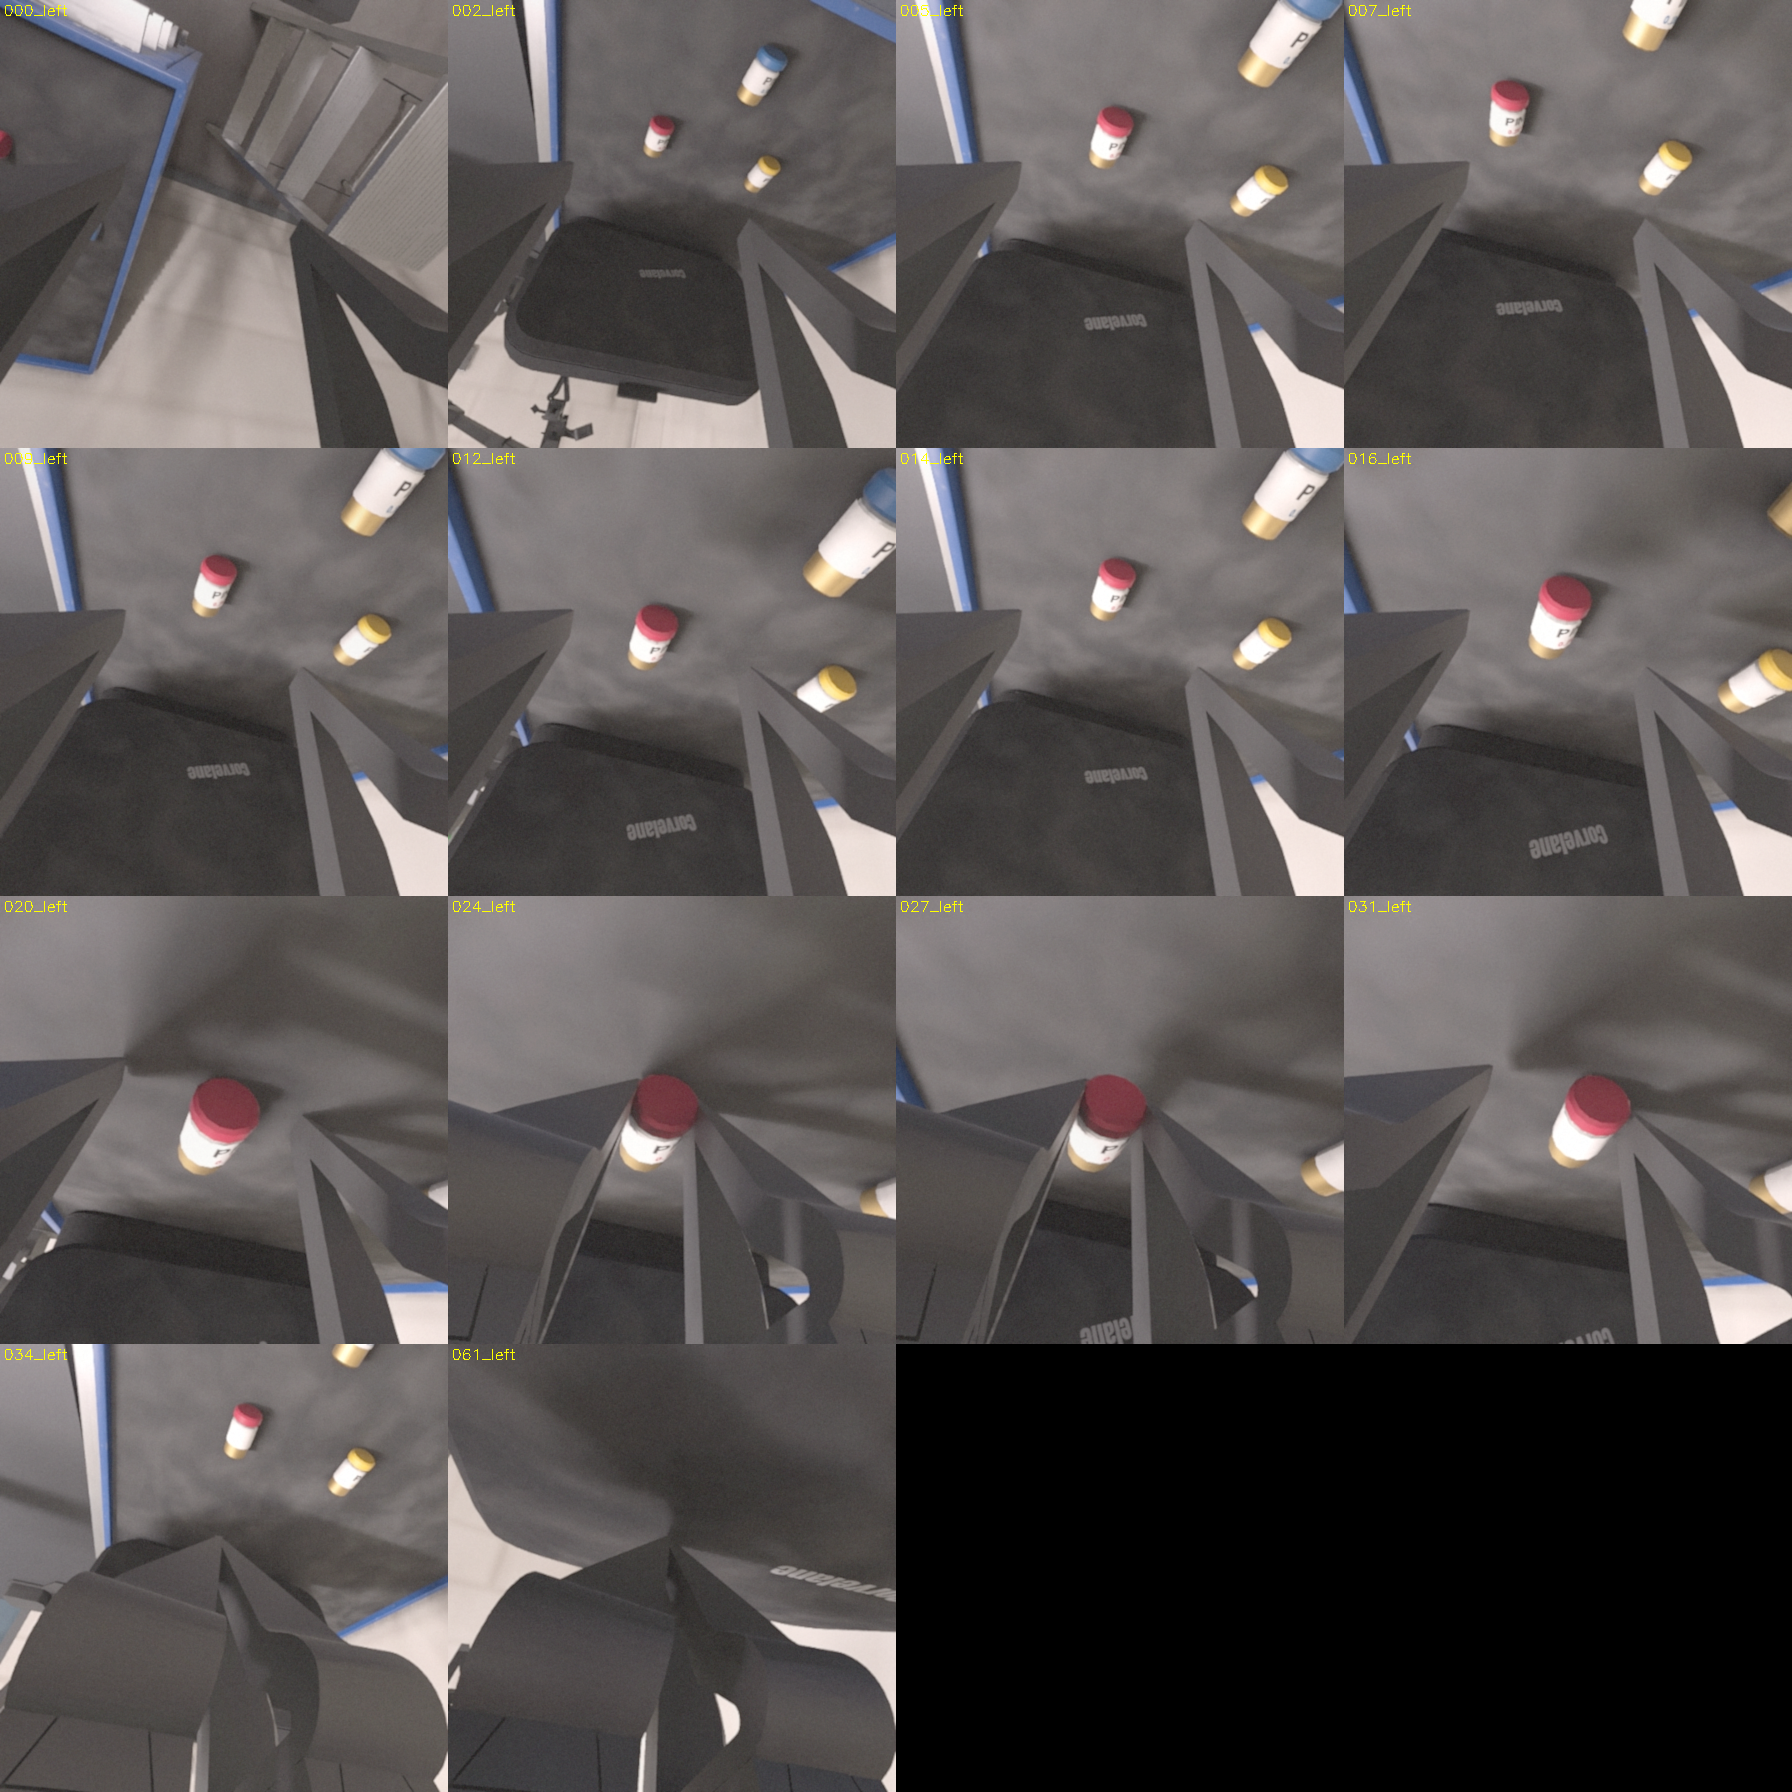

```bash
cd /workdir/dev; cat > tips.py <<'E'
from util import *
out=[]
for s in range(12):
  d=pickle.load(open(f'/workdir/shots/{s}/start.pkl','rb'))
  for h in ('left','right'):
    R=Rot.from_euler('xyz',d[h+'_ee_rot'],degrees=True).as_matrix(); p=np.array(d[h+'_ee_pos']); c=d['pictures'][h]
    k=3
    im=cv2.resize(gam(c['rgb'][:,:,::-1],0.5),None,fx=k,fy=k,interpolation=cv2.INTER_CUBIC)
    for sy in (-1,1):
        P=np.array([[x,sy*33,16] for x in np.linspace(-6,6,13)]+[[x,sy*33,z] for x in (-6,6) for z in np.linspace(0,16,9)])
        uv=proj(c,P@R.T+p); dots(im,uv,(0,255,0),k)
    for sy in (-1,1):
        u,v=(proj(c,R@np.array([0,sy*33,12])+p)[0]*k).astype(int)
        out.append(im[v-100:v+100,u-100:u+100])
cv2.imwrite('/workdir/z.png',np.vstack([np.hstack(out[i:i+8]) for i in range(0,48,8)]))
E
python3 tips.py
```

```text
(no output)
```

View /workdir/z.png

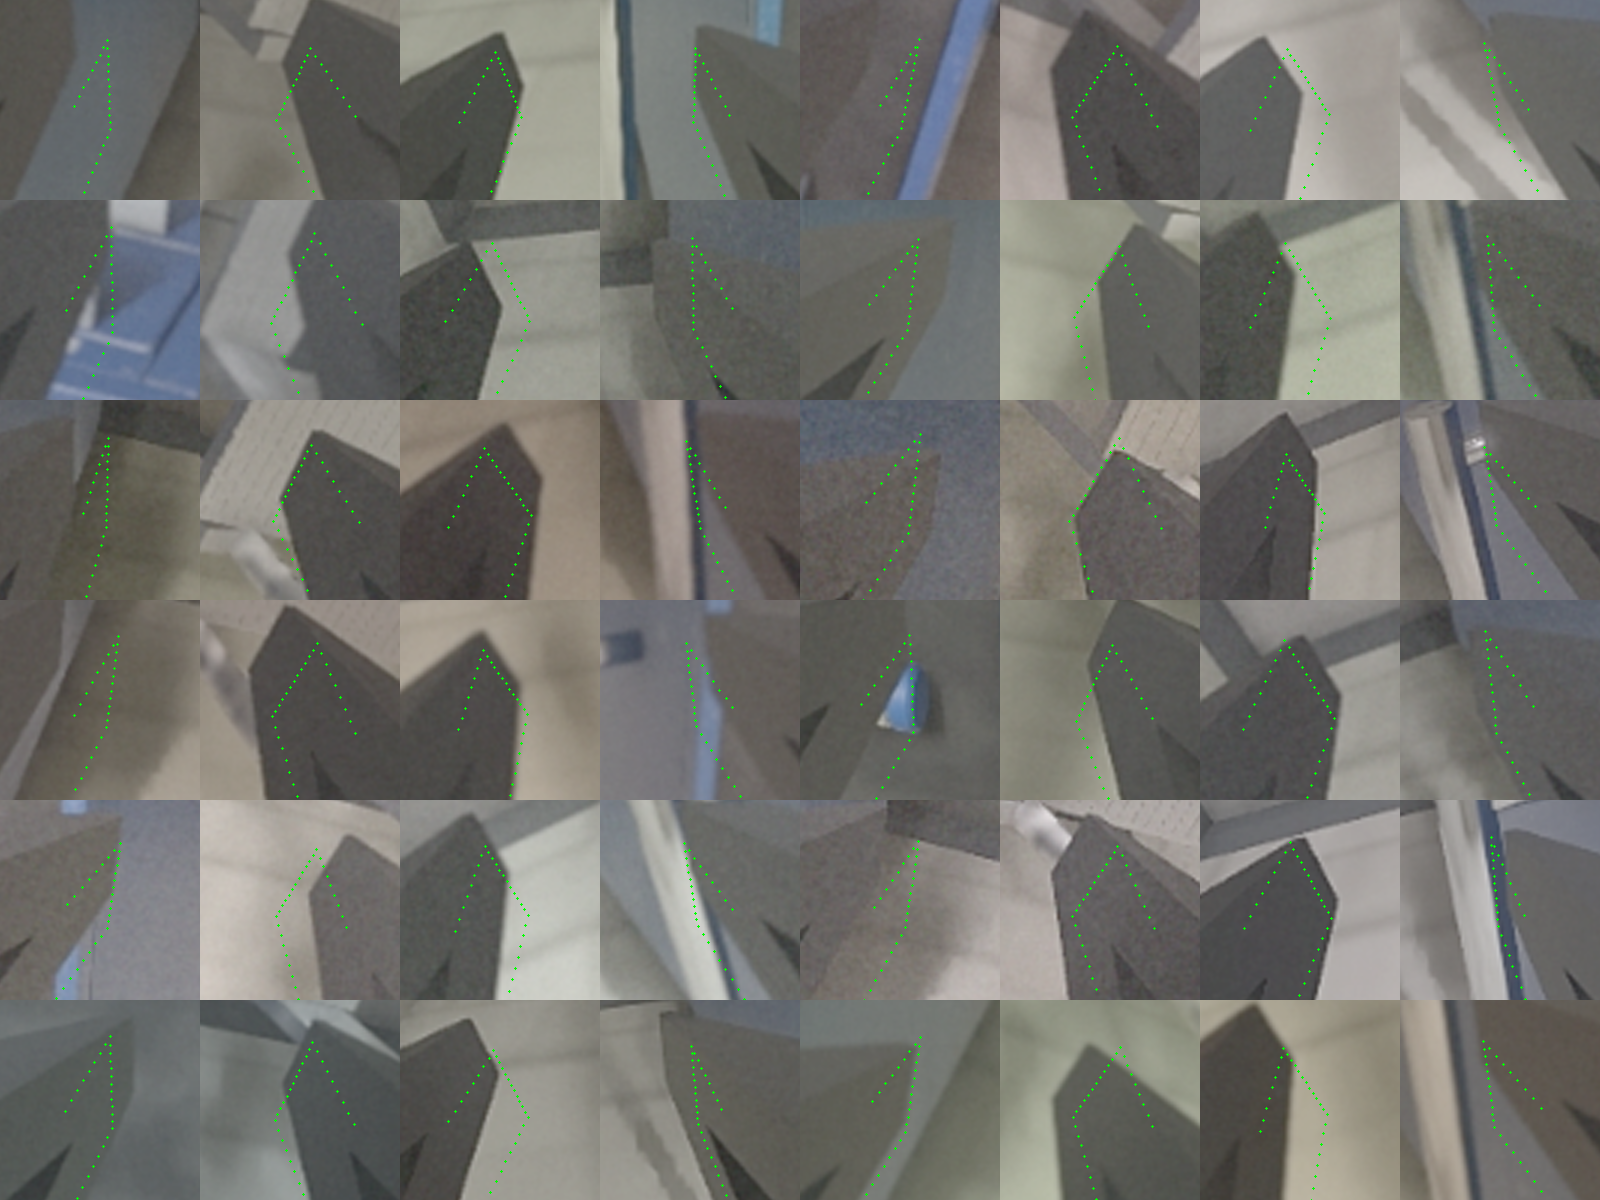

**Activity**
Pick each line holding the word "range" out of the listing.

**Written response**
for s in range(12):
cv2.imwrite('/workdir/z.png',np.vstack([np.hstack(out[i:i+8]) for i in range(0,48,8)]))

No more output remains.